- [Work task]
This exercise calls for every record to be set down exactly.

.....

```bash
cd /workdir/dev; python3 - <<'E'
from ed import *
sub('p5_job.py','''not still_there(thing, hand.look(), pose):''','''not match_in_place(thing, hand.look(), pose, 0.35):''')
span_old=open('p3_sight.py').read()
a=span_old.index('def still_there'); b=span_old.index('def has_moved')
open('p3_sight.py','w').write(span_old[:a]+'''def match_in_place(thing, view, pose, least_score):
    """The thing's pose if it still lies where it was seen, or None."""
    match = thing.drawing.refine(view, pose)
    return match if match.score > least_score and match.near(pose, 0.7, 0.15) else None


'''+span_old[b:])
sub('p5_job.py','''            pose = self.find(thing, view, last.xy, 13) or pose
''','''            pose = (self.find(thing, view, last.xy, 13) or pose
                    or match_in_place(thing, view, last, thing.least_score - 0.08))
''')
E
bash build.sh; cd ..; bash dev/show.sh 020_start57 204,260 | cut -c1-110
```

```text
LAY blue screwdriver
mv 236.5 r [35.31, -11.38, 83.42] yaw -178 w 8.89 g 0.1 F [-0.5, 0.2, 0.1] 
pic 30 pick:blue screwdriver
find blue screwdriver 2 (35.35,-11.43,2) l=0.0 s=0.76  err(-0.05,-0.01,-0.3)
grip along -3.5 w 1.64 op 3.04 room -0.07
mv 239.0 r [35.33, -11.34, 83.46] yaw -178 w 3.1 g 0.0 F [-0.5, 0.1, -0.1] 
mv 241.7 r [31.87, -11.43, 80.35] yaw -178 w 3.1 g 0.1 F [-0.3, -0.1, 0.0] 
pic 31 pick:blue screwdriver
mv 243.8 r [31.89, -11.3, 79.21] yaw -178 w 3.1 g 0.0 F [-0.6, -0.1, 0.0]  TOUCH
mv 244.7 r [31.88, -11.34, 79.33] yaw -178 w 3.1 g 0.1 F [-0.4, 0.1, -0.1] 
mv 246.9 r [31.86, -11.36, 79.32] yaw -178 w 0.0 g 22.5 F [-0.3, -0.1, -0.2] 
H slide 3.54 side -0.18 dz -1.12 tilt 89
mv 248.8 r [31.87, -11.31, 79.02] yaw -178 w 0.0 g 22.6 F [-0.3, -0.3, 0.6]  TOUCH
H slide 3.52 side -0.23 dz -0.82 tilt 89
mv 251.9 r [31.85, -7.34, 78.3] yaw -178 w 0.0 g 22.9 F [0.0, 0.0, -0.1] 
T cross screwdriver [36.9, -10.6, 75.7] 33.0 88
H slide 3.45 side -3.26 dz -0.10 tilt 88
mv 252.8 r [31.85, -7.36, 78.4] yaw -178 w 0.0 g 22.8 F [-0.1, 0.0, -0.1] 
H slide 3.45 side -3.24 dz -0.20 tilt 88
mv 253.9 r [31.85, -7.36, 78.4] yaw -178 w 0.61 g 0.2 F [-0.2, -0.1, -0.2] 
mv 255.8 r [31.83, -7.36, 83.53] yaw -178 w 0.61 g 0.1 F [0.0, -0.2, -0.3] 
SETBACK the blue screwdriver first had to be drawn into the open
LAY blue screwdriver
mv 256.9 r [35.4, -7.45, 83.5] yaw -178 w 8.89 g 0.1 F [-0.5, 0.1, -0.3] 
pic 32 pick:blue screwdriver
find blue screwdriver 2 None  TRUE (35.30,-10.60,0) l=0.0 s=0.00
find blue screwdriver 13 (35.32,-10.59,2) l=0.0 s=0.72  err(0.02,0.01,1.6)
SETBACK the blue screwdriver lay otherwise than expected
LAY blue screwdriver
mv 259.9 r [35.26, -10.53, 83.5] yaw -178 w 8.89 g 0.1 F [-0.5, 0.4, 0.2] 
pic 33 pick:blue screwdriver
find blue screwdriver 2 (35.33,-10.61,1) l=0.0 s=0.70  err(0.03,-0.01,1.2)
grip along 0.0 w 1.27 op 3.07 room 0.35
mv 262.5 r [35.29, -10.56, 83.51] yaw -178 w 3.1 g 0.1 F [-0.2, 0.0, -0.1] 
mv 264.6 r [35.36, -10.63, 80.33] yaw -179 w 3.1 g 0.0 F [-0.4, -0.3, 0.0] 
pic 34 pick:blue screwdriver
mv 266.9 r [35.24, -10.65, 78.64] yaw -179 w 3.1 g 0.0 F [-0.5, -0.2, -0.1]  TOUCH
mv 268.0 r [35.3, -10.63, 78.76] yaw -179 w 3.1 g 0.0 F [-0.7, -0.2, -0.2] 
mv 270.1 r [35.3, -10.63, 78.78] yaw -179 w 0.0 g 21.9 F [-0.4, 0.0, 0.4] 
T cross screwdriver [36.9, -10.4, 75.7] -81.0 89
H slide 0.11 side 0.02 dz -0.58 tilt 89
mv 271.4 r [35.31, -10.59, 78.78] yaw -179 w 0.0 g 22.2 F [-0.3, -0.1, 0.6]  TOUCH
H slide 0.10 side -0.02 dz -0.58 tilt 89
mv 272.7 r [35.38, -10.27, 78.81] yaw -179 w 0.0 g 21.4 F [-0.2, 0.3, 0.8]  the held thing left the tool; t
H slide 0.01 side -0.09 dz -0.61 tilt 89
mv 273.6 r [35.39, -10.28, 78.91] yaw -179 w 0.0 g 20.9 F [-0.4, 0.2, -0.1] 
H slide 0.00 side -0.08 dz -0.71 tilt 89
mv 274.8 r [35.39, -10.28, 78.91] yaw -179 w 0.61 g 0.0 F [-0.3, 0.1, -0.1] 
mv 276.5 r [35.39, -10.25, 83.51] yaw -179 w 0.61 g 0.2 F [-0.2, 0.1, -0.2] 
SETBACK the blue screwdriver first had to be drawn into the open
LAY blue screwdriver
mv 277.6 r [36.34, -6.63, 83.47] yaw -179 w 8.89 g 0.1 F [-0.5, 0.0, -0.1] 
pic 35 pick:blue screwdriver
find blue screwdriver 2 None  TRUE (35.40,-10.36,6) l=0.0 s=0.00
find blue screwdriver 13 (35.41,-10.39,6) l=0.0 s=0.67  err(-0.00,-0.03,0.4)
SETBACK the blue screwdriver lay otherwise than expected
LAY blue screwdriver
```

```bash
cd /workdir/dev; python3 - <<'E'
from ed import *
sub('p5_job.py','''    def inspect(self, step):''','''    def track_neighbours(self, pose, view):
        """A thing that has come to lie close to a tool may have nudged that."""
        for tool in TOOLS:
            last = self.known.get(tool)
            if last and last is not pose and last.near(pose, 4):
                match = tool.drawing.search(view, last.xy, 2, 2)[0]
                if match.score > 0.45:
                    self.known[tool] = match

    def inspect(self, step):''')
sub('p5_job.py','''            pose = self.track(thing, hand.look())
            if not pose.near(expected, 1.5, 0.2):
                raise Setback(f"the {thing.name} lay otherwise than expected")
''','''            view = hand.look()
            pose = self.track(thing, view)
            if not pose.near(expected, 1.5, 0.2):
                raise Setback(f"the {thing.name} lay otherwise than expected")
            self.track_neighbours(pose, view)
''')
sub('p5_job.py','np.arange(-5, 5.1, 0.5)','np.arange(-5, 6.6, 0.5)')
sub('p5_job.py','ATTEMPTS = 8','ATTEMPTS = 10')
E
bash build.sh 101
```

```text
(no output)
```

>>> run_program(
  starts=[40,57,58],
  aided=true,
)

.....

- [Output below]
```bash
cd /workdir/dev; python3 - <<'E'
from ed import *
sub('p5_job.py','''not still_there(thing, hand.look(), pose):''','''not match_in_place(thing, hand.look(), pose, 0.35):''')
span_old=open('p3_sight.py').read()
a=span_old.index('def still_there'); b=span_old.index('def has_moved')
open('p3_sight.py','w').write(span_old[:a]+'''def match_in_place(thing, view, pose, least_score):
    """The thing's pose if it still lies where it was seen, or None."""
    match = thing.drawing.refine(view, pose)
    return match if match.score > least_score and match.near(pose, 0.7, 0.15) else None


'''+span_old[b:])
sub('p5_job.py','''            pose = self.find(thing, view, last.xy, 13) or pose
''','''            pose = (self.find(thing, view, last.xy, 13) or pose
                    or match_in_place(thing, view, last, thing.least_score - 0.08))
''')
E
bash build.sh; cd ..; bash dev/show.sh 020_start57 204,260 | cut -c1-110
```

```text
LAY blue screwdriver
mv 236.5 r [35.31, -11.38, 83.42] yaw -178 w 8.89 g 0.1 F [-0.5, 0.2, 0.1] 
pic 30 pick:blue screwdriver
find blue screwdriver 2 (35.35,-11.43,2) l=0.0 s=0.76  err(-0.05,-0.01,-0.3)
grip along -3.5 w 1.64 op 3.04 room -0.07
mv 239.0 r [35.33, -11.34, 83.46] yaw -178 w 3.1 g 0.0 F [-0.5, 0.1, -0.1] 
mv 241.7 r [31.87, -11.43, 80.35] yaw -178 w 3.1 g 0.1 F [-0.3, -0.1, 0.0] 
pic 31 pick:blue screwdriver
mv 243.8 r [31.89, -11.3, 79.21] yaw -178 w 3.1 g 0.0 F [-0.6, -0.1, 0.0]  TOUCH
mv 244.7 r [31.88, -11.34, 79.33] yaw -178 w 3.1 g 0.1 F [-0.4, 0.1, -0.1] 
mv 246.9 r [31.86, -11.36, 79.32] yaw -178 w 0.0 g 22.5 F [-0.3, -0.1, -0.2] 
H slide 3.54 side -0.18 dz -1.12 tilt 89
mv 248.8 r [31.87, -11.31, 79.02] yaw -178 w 0.0 g 22.6 F [-0.3, -0.3, 0.6]  TOUCH
H slide 3.52 side -0.23 dz -0.82 tilt 89
mv 251.9 r [31.85, -7.34, 78.3] yaw -178 w 0.0 g 22.9 F [0.0, 0.0, -0.1] 
T cross screwdriver [36.9, -10.6, 75.7] 33.0 88
H slide 3.45 side -3.26 dz -0.10 tilt 88
mv 252.8 r [31.85, -7.36, 78.4] yaw -178 w 0.0 g 22.8 F [-0.1, 0.0, -0.1] 
H slide 3.45 side -3.24 dz -0.20 tilt 88
mv 253.9 r [31.85, -7.36, 78.4] yaw -178 w 0.61 g 0.2 F [-0.2, -0.1, -0.2] 
mv 255.8 r [31.83, -7.36, 83.53] yaw -178 w 0.61 g 0.1 F [0.0, -0.2, -0.3] 
SETBACK the blue screwdriver first had to be drawn into the open
LAY blue screwdriver
mv 256.9 r [35.4, -7.45, 83.5] yaw -178 w 8.89 g 0.1 F [-0.5, 0.1, -0.3] 
pic 32 pick:blue screwdriver
find blue screwdriver 2 None  TRUE (35.30,-10.60,0) l=0.0 s=0.00
find blue screwdriver 13 (35.32,-10.59,2) l=0.0 s=0.72  err(0.02,0.01,1.6)
SETBACK the blue screwdriver lay otherwise than expected
LAY blue screwdriver
mv 259.9 r [35.26, -10.53, 83.5] yaw -178 w 8.89 g 0.1 F [-0.5, 0.4, 0.2] 
pic 33 pick:blue screwdriver
find blue screwdriver 2 (35.33,-10.61,1) l=0.0 s=0.70  err(0.03,-0.01,1.2)
grip along 0.0 w 1.27 op 3.07 room 0.35
mv 262.5 r [35.29, -10.56, 83.51] yaw -178 w 3.1 g 0.1 F [-0.2, 0.0, -0.1] 
mv 264.6 r [35.36, -10.63, 80.33] yaw -179 w 3.1 g 0.0 F [-0.4, -0.3, 0.0] 
pic 34 pick:blue screwdriver
mv 266.9 r [35.24, -10.65, 78.64] yaw -179 w 3.1 g 0.0 F [-0.5, -0.2, -0.1]  TOUCH
mv 268.0 r [35.3, -10.63, 78.76] yaw -179 w 3.1 g 0.0 F [-0.7, -0.2, -0.2] 
mv 270.1 r [35.3, -10.63, 78.78] yaw -179 w 0.0 g 21.9 F [-0.4, 0.0, 0.4] 
T cross screwdriver [36.9, -10.4, 75.7] -81.0 89
H slide 0.11 side 0.02 dz -0.58 tilt 89
mv 271.4 r [35.31, -10.59, 78.78] yaw -179 w 0.0 g 22.2 F [-0.3, -0.1, 0.6]  TOUCH
H slide 0.10 side -0.02 dz -0.58 tilt 89
mv 272.7 r [35.38, -10.27, 78.81] yaw -179 w 0.0 g 21.4 F [-0.2, 0.3, 0.8]  the held thing left the tool; t
H slide 0.01 side -0.09 dz -0.61 tilt 89
mv 273.6 r [35.39, -10.28, 78.91] yaw -179 w 0.0 g 20.9 F [-0.4, 0.2, -0.1] 
H slide 0.00 side -0.08 dz -0.71 tilt 89
mv 274.8 r [35.39, -10.28, 78.91] yaw -179 w 0.61 g 0.0 F [-0.3, 0.1, -0.1] 
mv 276.5 r [35.39, -10.25, 83.51] yaw -179 w 0.61 g 0.2 F [-0.2, 0.1, -0.2] 
SETBACK the blue screwdriver first had to be drawn into the open
LAY blue screwdriver
mv 277.6 r [36.34, -6.63, 83.47] yaw -179 w 8.89 g 0.1 F [-0.5, 0.0, -0.1] 
pic 35 pick:blue screwdriver
find blue screwdriver 2 None  TRUE (35.40,-10.36,6) l=0.0 s=0.00
find blue screwdriver 13 (35.41,-10.39,6) l=0.0 s=0.67  err(-0.00,-0.03,0.4)
SETBACK the blue screwdriver lay otherwise than expected
LAY blue screwdriver
```

```bash
cd /workdir/dev; python3 - <<'E'
from ed import *
sub('p5_job.py','''    def inspect(self, step):''','''    def track_neighbours(self, pose, view):
        """A thing that has come to lie close to a tool may have nudged that."""
        for tool in TOOLS:
            last = self.known.get(tool)
            if last and last is not pose and last.near(pose, 4):
                match = tool.drawing.search(view, last.xy, 2, 2)[0]
                if match.score > 0.45:
                    self.known[tool] = match

    def inspect(self, step):''')
sub('p5_job.py','''            pose = self.track(thing, hand.look())
            if not pose.near(expected, 1.5, 0.2):
                raise Setback(f"the {thing.name} lay otherwise than expected")
''','''            view = hand.look()
            pose = self.track(thing, view)
            if not pose.near(expected, 1.5, 0.2):
                raise Setback(f"the {thing.name} lay otherwise than expected")
            self.track_neighbours(pose, view)
''')
sub('p5_job.py','np.arange(-5, 5.1, 0.5)','np.arange(-5, 6.6, 0.5)')
sub('p5_job.py','ATTEMPTS = 8','ATTEMPTS = 10')
E
bash build.sh 101
```

```text
(no output)
```

>>> run_program(
  starts=[40,57,58],
  aided=true,
)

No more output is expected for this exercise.